Все она. Всегда она.
Когда же мои недомолвки превратились в ложь? В шесть лет, в больнице, когда мать стояла рядом? Неужели она уже тогда подумала, что я все поняла и ей подыгрываю? Научилась выживать, как она?
Лекарства, которые она давала на ночь, провоцировали хождение во сне. Мать накачивала меня, чтобы я была спокойной и послушной, чтобы не мешала ей жить своей жизнью. Однако дети реагируют на такие вещи иначе, чем взрослые. У них возникает повышенная возбудимость, начинается снохождение.
– А мое исчезновение ты инсценировала?
Вся та история – обман.
Мать не спускала глаз с чашки, пока я не отпила еще глоток.

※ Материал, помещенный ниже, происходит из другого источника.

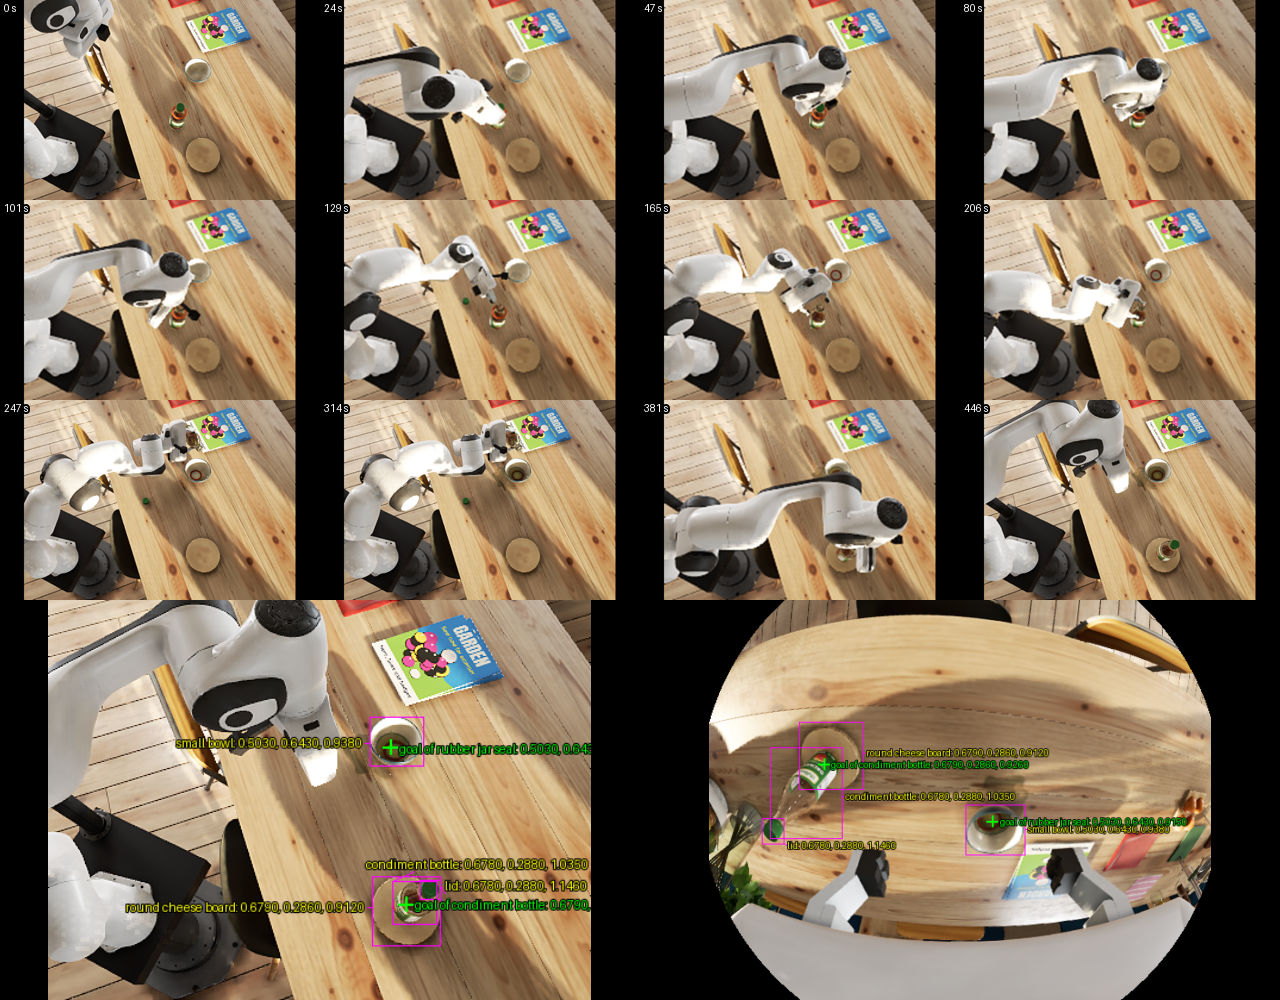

– Нет, все получилось само собой. По идее ты потерялась бы на пару часов, на короткое время. Твой кроссовок должен был направить поиски в лес, где ты якобы заблудилась и повредила руку. Но все повернулось иначе. Пошел ливень, кроссовок застрял в решетке, ну, ты знаешь. – Она передернула плечами. – История зажила своей жизнью, нам оставалось лишь не упустить момент.
Подвал. Четыре стены. Затхлая вода и камни. Невыносимый мрак и боль, от которой она меня якобы лечила. Провалы в памяти, когда я теряла сознание. Болеутоляющие в немереных количествах, чтобы поддерживать меня в том состоянии.
– Как я оказалась в трубе?
Мать выждала, пока я отхлебну еще, и я заметила в чашке белые гранулы снотворного. Сколько их достаточно для передозировки? Она знала? Ее это заботило?
– При таком внимании со всех сторон тебя обязательно бы нашли. Они раздобыли инфракрасные бинокли, так что я отвела тебя к одному из старых люков у реки. – Мать усмехнулась. – Боже мой, Арден. У меня чуть сердце не остановилось, когда тебя там не оказалось. Ты пропала! Я велела сидеть и не двигаться, но ты ж не послушалась.
Ее реакция во время интервью была подлинной. Я действительно пропала. Проползла по темным трубам к собственному спасению.
– Я понимаю, ты прошла через ужасное испытание… Зато мы столько с того поимели! Столько всего! И теперь можем поиметь.
Я больше не хотела ее слушать, не хотела терпеть ее присутствие. Я представляла для нее лишь возможность что-то урвать, дать истории новый виток, в очередной раз кинуть меня на расправу.
– Люди тебя послушают. Нас послушают. Тот парень хотел тебя подставить, а ты выжила – опять выжила.
– Хватит!
Я закрыла глаза, поняв, что каждую ночь, еще до Шона Колмана, мать накачивала меня этой мерзостью. Отсиживалась здесь наверху, пока я бродила в темноте, запирала меня снаружи. Хотела меня запугать, чтобы я сбежала или позвала на помощь? Выталкивала меня по ночам из дома, чтобы привлечь ко мне внимание? Рисковала моей жизнью, чтобы возродить историю? Чтобы люди заметили?
А однажды она увидела Шона Колмана, и дело приняло совершенно иной оборот…
Я была для нее лишь товаром. То, на чем можно заработать. Она покалечила меня. Убила Шона. И…
– Что ты сделала с Элизой?
– Успокойся, пожалуйста, – сказала мать. – Выпей и успокойся.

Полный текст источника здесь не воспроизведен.